The bottom line is that Branstad would rather spend more to provide fewer Iowans with inferior coverage through IowaCare.
4 Comments
It's not about the money
Branstad’s office argues that 10% of the expanded Medicaid costs (after the first three years of no cost) will just be too much for Iowa taxpayers to bear. Above all else the state budget must be protected. There are two inevitable conclusions to draw from Branstad’s financial opposition to Medicaid expansion. One is that Branstad has absolutely no faith in his own administration’s ability to improve the Iowa economy by the time the Iowa 10% kicks in even though he constantly touts his ability to create jobs and a favorable business climate. The second conclusion is Branstad is so beholden to the right wing of the Republican party that he is blind to the overwhelming majority of the leaders and professionals in the health field supporting the expansion. It’s a tough question for the governor of Iowa to either do the right thing or follow the right wing.

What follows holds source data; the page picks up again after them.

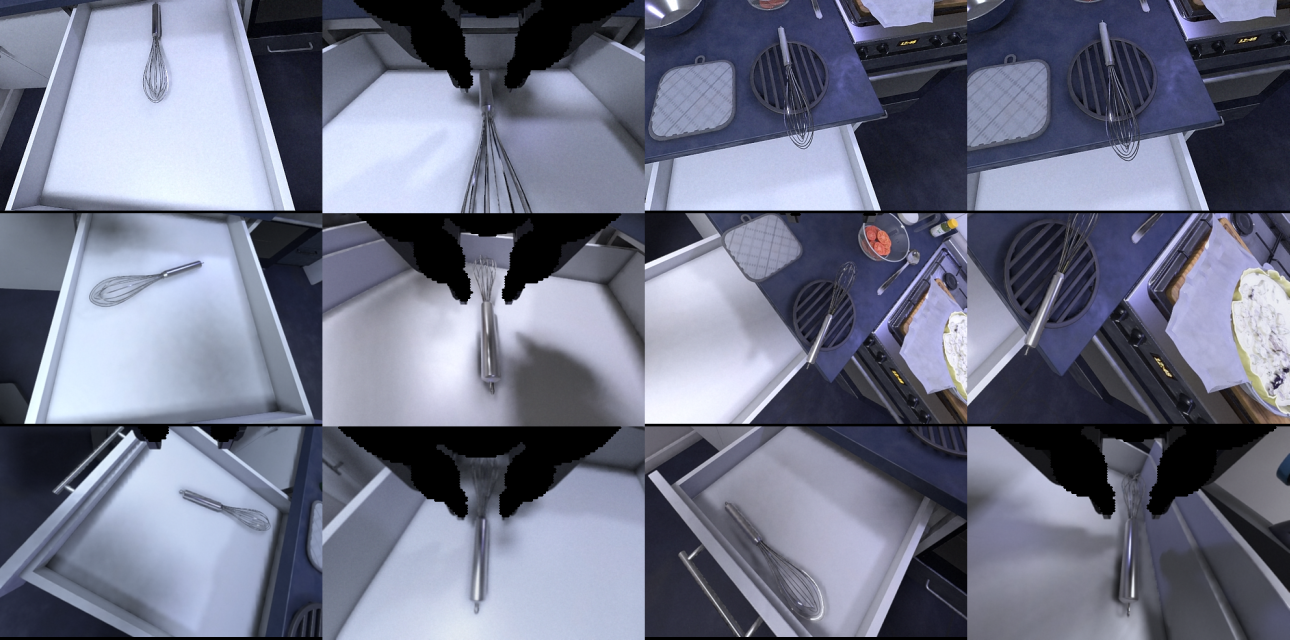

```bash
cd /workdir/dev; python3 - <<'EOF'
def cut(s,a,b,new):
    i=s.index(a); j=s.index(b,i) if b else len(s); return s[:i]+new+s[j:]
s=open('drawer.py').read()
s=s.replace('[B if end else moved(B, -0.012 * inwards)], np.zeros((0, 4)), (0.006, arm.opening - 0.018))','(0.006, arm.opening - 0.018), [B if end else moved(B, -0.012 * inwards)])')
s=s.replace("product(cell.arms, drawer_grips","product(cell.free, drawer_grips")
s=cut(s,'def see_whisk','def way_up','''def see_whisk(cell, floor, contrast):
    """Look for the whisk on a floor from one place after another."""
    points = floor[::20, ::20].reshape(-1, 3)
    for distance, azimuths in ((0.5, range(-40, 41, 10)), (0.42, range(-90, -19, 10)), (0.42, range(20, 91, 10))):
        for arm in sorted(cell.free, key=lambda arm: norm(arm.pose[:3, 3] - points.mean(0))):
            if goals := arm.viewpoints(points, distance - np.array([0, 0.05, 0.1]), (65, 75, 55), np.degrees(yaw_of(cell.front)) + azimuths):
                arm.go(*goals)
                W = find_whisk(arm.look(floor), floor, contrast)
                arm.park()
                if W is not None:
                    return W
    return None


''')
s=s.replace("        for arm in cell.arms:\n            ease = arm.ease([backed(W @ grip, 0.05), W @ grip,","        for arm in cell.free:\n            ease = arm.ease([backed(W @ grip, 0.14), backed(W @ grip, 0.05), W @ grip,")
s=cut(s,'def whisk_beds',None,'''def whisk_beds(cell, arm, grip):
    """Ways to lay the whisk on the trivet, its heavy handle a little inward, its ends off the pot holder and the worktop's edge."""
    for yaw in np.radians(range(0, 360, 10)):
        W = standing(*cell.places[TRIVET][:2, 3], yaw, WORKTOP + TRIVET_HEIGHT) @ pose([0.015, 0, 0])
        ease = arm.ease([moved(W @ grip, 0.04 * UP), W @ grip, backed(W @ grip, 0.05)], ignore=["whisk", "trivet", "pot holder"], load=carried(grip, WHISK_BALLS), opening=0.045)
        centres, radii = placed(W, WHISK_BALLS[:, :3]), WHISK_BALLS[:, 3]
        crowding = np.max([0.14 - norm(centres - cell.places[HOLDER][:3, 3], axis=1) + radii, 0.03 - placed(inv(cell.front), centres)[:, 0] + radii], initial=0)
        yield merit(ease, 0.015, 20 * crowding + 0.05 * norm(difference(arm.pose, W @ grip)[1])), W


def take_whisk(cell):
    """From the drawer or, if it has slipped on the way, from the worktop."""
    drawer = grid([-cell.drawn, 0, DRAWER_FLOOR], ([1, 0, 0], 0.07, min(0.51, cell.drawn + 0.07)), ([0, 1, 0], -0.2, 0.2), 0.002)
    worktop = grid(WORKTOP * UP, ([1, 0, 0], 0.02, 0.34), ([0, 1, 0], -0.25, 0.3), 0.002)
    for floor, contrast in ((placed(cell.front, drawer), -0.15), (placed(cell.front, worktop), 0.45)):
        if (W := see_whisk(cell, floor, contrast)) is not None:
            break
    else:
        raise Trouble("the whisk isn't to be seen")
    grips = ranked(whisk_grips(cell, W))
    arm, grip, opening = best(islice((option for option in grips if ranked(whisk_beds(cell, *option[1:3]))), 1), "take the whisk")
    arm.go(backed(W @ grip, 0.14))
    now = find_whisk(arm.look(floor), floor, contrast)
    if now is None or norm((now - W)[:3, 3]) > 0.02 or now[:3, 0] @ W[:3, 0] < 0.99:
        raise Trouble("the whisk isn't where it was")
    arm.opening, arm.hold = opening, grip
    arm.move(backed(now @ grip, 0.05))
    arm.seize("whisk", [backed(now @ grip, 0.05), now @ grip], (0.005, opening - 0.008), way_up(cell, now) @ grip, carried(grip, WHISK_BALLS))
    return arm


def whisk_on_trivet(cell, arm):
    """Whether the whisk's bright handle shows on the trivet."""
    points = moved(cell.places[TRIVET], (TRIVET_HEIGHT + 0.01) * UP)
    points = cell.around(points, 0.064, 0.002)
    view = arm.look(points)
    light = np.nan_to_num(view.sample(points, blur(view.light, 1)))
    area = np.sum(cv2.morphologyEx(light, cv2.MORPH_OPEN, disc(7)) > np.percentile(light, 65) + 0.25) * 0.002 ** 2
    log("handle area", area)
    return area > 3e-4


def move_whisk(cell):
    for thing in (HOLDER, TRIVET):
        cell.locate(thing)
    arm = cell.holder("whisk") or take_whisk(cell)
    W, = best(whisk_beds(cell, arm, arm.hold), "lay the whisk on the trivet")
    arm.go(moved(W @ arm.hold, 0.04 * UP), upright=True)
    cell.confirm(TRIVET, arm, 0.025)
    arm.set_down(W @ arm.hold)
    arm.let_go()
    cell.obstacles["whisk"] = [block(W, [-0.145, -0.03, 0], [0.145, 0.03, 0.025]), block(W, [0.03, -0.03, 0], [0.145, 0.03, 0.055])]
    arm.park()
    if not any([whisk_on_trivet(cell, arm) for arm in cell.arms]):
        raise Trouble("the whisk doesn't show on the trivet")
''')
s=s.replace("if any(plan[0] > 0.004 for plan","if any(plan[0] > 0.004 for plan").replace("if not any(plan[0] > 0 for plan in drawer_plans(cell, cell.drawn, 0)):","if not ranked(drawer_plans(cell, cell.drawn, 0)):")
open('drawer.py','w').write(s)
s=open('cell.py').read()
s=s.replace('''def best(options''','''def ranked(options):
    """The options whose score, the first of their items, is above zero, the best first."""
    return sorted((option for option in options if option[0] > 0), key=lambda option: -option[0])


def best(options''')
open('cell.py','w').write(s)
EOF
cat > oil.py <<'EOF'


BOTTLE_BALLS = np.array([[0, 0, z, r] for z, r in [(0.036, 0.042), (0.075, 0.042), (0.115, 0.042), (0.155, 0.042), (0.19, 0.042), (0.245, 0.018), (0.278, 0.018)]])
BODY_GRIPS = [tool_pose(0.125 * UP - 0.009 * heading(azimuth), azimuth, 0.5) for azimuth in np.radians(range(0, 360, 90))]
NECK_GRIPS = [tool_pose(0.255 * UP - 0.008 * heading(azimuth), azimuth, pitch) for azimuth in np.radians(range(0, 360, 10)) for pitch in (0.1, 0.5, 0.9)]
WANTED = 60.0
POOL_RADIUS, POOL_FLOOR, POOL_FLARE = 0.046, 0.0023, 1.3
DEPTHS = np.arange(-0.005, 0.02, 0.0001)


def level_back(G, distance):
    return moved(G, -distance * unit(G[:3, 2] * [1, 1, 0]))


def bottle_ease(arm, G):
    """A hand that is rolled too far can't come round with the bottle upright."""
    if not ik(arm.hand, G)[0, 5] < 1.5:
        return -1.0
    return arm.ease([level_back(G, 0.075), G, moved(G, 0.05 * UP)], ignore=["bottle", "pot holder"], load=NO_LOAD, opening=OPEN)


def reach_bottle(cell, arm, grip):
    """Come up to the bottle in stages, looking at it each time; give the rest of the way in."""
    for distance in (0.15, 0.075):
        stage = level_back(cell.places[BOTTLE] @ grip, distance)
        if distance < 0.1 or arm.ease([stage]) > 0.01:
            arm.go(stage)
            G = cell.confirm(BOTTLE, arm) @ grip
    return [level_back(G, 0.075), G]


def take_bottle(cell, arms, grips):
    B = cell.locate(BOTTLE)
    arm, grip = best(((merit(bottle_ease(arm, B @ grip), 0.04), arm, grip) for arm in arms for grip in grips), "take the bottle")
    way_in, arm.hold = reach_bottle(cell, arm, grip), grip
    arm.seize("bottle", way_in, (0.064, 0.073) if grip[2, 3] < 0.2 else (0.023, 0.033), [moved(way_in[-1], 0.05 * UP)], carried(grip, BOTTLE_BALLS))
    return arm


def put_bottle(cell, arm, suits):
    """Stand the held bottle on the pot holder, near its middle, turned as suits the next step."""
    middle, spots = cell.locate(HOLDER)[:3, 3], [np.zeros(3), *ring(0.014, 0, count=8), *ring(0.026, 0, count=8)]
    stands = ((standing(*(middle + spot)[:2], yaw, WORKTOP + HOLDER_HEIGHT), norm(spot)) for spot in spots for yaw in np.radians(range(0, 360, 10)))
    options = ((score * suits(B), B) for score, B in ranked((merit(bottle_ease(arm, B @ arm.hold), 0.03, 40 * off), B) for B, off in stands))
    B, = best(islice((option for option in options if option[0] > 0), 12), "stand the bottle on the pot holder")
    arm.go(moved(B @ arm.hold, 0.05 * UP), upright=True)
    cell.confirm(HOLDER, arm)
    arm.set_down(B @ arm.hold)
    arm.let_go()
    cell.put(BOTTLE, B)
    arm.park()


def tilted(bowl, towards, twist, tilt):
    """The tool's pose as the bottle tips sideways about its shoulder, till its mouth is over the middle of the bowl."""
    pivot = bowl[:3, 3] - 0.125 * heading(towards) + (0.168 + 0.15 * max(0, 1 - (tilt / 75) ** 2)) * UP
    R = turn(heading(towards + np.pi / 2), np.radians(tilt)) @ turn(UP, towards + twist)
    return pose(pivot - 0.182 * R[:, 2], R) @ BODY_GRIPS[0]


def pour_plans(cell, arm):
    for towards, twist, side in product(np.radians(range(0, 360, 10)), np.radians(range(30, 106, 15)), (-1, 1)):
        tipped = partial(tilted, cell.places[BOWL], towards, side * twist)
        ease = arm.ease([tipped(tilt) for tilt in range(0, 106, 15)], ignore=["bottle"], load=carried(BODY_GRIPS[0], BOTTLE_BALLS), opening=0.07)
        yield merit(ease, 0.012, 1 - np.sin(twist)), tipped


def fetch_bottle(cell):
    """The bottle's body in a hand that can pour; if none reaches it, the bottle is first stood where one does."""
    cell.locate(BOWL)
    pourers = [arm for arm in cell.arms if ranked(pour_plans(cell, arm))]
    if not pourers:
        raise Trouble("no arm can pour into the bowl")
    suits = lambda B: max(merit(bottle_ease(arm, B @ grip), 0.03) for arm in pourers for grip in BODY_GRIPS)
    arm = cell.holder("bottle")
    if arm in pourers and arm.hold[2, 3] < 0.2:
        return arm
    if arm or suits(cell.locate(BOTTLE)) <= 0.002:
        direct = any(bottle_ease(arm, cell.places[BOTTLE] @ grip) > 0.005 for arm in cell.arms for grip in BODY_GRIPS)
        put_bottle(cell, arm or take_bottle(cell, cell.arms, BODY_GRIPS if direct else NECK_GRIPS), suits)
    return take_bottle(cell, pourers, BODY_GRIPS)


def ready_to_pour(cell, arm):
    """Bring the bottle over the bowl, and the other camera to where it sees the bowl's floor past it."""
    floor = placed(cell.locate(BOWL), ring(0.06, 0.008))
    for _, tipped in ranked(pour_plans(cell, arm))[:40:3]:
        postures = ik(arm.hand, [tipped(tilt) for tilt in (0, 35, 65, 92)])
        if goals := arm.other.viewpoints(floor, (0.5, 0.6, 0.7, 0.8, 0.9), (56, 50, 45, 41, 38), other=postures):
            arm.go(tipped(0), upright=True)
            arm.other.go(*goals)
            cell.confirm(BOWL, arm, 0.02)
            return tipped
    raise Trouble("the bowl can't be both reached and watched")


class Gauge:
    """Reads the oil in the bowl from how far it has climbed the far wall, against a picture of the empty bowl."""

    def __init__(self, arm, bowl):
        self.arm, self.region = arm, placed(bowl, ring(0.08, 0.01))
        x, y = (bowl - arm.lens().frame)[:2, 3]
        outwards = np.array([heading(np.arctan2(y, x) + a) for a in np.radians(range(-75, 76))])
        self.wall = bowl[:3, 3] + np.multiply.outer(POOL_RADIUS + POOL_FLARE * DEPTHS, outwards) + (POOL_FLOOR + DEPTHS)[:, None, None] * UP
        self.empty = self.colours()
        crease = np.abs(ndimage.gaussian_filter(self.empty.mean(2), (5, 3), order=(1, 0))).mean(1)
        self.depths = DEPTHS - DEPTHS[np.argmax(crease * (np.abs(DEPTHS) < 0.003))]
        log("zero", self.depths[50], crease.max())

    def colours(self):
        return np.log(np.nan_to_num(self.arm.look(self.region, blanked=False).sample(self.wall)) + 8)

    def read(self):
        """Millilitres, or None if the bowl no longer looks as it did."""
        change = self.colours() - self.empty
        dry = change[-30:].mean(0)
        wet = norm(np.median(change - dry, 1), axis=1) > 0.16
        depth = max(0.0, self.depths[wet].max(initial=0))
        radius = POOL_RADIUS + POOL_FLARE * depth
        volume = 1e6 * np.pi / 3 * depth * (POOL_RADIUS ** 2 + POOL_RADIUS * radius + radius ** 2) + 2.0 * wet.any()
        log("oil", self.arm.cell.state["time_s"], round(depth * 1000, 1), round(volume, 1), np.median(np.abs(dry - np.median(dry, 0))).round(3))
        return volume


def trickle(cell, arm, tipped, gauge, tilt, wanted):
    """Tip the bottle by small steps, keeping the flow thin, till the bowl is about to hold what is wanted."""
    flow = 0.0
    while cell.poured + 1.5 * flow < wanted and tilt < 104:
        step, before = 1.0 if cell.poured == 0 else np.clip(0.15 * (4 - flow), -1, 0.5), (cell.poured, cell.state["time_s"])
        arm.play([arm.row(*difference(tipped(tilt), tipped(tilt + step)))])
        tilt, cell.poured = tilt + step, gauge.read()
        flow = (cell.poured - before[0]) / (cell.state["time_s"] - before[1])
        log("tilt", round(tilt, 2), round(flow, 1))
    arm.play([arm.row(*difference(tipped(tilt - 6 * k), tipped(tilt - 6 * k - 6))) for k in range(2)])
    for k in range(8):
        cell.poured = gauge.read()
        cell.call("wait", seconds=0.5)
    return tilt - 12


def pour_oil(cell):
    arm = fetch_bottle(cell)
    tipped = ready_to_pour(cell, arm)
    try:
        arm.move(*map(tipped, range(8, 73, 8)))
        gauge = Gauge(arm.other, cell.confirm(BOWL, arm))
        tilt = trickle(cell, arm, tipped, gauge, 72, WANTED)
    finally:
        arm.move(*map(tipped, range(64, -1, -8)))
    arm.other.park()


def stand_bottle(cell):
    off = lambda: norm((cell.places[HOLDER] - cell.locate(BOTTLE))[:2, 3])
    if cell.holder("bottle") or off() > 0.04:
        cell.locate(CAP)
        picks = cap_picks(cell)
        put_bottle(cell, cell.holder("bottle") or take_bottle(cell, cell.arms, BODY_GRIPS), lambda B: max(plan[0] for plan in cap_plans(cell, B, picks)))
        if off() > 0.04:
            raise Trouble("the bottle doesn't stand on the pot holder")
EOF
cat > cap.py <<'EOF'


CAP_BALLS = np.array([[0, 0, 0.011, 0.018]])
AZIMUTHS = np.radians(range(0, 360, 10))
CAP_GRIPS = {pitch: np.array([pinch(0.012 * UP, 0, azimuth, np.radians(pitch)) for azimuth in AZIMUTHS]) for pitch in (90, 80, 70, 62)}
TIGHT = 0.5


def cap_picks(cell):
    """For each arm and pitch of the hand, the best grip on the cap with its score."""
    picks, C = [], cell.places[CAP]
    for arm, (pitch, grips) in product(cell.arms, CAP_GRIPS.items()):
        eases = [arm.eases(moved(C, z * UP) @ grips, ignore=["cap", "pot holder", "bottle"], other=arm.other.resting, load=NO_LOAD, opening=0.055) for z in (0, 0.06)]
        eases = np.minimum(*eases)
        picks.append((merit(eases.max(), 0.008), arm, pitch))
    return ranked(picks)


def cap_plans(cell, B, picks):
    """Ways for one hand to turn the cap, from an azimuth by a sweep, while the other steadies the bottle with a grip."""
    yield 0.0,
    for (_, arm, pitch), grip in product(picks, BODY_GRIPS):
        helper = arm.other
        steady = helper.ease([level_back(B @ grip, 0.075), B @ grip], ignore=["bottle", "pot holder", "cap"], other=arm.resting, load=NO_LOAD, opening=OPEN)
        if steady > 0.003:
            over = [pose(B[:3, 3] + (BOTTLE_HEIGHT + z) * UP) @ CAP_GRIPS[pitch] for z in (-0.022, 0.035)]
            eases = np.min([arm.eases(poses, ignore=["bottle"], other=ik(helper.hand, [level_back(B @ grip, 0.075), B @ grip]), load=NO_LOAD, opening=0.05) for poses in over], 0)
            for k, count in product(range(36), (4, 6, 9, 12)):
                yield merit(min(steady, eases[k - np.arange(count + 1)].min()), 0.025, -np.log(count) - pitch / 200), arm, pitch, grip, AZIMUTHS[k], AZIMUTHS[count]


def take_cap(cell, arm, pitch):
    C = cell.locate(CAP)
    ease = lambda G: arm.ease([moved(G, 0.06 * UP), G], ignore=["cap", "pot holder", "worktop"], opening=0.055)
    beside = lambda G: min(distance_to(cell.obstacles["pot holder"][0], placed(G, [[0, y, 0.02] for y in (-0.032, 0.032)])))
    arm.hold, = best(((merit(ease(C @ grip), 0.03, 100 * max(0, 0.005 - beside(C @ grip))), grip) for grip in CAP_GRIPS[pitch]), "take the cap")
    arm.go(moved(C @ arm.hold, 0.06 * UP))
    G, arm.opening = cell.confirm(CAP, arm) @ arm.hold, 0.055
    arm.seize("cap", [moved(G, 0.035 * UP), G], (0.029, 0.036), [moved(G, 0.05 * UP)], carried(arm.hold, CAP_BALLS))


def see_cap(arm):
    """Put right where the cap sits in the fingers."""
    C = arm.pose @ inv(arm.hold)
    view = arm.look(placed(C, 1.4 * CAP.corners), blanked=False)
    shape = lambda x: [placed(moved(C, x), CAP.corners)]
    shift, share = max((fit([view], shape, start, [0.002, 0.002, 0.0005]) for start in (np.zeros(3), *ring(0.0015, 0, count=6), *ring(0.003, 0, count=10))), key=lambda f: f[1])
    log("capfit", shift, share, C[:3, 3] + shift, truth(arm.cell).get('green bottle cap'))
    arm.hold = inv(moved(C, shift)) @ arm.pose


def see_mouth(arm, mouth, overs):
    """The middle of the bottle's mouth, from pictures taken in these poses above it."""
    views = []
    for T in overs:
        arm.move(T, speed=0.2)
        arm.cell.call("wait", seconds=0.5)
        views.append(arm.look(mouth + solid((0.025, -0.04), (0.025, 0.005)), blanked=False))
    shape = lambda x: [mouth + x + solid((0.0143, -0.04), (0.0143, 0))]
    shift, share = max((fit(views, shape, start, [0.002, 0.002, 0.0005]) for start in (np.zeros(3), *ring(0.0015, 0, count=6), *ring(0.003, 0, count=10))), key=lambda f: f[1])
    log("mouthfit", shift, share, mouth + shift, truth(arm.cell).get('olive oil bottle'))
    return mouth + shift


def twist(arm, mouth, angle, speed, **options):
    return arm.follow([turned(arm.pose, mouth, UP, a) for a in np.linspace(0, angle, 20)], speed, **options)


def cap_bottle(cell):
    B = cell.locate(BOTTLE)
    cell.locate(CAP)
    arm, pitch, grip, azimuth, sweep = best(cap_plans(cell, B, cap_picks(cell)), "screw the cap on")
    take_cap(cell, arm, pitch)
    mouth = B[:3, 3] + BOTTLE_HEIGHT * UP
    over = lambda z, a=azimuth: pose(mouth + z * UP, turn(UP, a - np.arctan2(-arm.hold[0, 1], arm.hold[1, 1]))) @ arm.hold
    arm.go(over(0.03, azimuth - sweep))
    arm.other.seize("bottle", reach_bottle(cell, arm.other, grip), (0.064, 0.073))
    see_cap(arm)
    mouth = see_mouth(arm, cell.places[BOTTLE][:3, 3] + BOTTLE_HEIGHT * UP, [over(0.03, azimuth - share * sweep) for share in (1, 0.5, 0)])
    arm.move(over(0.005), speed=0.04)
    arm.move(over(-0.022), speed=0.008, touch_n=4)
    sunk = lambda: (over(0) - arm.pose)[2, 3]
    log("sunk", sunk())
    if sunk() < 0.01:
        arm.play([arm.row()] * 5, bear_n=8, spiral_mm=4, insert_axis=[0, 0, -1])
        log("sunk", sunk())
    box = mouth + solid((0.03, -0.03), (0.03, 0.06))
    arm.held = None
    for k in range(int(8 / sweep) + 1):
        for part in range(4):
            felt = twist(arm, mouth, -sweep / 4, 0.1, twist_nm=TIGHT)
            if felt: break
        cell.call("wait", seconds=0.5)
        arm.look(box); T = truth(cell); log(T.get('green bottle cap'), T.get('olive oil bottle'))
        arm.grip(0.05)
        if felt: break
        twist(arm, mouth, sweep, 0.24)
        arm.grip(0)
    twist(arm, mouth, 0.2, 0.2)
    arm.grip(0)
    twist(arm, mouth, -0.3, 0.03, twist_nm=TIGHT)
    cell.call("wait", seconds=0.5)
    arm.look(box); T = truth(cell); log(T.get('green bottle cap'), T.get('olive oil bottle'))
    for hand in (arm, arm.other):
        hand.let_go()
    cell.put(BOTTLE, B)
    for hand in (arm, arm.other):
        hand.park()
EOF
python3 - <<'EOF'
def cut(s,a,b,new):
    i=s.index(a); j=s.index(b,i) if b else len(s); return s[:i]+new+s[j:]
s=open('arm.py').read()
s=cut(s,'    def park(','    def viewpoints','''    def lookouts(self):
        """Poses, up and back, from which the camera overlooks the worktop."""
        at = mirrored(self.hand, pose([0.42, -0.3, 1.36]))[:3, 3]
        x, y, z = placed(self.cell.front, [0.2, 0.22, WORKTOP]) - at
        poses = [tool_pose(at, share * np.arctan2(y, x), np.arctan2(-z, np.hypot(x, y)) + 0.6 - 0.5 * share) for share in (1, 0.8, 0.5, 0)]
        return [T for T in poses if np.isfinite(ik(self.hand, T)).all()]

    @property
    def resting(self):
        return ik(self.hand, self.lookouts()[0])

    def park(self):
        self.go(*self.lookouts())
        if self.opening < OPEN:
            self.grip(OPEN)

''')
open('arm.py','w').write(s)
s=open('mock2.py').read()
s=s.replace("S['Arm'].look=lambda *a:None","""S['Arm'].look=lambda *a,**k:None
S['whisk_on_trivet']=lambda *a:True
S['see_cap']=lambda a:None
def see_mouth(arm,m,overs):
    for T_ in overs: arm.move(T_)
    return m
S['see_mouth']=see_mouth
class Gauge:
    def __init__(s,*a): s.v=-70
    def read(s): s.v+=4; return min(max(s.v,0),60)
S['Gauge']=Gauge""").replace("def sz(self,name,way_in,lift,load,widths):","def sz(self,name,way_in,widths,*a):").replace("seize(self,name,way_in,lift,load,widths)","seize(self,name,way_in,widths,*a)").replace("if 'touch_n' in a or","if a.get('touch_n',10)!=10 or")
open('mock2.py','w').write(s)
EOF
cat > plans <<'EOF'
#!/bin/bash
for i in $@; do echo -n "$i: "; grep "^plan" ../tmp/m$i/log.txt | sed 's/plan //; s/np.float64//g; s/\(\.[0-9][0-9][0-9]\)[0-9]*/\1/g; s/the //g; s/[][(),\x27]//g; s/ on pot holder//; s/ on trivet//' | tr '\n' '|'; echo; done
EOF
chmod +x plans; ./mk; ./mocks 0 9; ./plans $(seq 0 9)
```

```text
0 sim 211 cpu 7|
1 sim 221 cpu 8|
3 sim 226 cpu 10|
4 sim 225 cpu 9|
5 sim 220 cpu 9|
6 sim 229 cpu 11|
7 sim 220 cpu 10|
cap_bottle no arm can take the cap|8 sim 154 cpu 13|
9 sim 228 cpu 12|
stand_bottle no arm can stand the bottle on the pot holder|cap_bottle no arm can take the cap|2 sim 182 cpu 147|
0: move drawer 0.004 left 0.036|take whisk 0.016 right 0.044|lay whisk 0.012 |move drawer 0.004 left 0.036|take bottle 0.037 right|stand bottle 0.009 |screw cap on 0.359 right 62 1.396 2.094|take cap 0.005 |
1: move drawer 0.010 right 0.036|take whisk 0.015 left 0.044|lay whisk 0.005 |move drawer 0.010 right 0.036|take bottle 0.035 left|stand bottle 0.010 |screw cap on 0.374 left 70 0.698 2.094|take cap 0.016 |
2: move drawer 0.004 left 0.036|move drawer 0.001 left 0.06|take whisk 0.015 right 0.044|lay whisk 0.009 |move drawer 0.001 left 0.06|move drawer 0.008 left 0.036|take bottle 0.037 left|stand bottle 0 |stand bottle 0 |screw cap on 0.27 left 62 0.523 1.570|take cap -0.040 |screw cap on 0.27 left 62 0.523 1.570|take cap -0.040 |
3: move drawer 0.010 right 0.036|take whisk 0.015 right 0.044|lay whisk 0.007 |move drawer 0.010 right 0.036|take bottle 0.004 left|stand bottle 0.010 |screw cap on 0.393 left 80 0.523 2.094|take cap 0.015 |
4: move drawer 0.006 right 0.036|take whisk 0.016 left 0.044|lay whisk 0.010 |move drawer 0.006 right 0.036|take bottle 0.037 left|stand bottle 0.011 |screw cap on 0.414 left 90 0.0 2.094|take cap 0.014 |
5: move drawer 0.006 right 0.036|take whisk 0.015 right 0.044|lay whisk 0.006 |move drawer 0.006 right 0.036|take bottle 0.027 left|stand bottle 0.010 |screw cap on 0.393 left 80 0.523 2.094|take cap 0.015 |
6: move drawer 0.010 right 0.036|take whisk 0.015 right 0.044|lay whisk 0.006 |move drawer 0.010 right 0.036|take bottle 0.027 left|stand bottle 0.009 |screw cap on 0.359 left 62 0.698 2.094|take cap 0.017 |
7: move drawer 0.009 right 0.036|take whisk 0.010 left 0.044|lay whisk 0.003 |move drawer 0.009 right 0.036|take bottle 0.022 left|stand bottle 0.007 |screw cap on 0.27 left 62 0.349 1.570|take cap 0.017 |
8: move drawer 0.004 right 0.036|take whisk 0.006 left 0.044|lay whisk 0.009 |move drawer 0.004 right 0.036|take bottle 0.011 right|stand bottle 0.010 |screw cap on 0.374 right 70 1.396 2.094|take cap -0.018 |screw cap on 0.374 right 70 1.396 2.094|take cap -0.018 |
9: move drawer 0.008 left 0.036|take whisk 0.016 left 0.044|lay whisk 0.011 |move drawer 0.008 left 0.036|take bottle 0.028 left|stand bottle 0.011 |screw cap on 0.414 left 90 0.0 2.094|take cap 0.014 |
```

pravnik4u Fri 22 Feb 5:15 PM
IowaCare is more expensive
while providing fewer people with inferior coverage. Expanding Medicaid will be good for state budgets; state and local governments will realize big savings by having less uncompensated care.
desmoinesdem Fri 22 Feb 7:19 PM
As you may surmise already....
I have no problem putting brakes on a program that has no history of any control of costs and at the same time is clearly expanding rapidly in a seemingly out of control fashion.
Branstad is doing exactly the right thing. Until the federal government can get a handle on even one program, there is no business that Iowa has writing a blank check to the future at the expense of its taxpaying residents.
mirage Sat 23 Feb 2:39 PM
even Rick Scott
not the sharpest knife in the drawer, figured out that no one benefits from denying care to people who would be eligible for Medicaid. He said Florida will re-evaluate its position in three years, depending on whether the federal government keeps up its obligations.
Branstad is throwing in his lot with Bobby Jindal and Rick Perry. Rick Snyder and John Kasich are a heck of a lot smarter.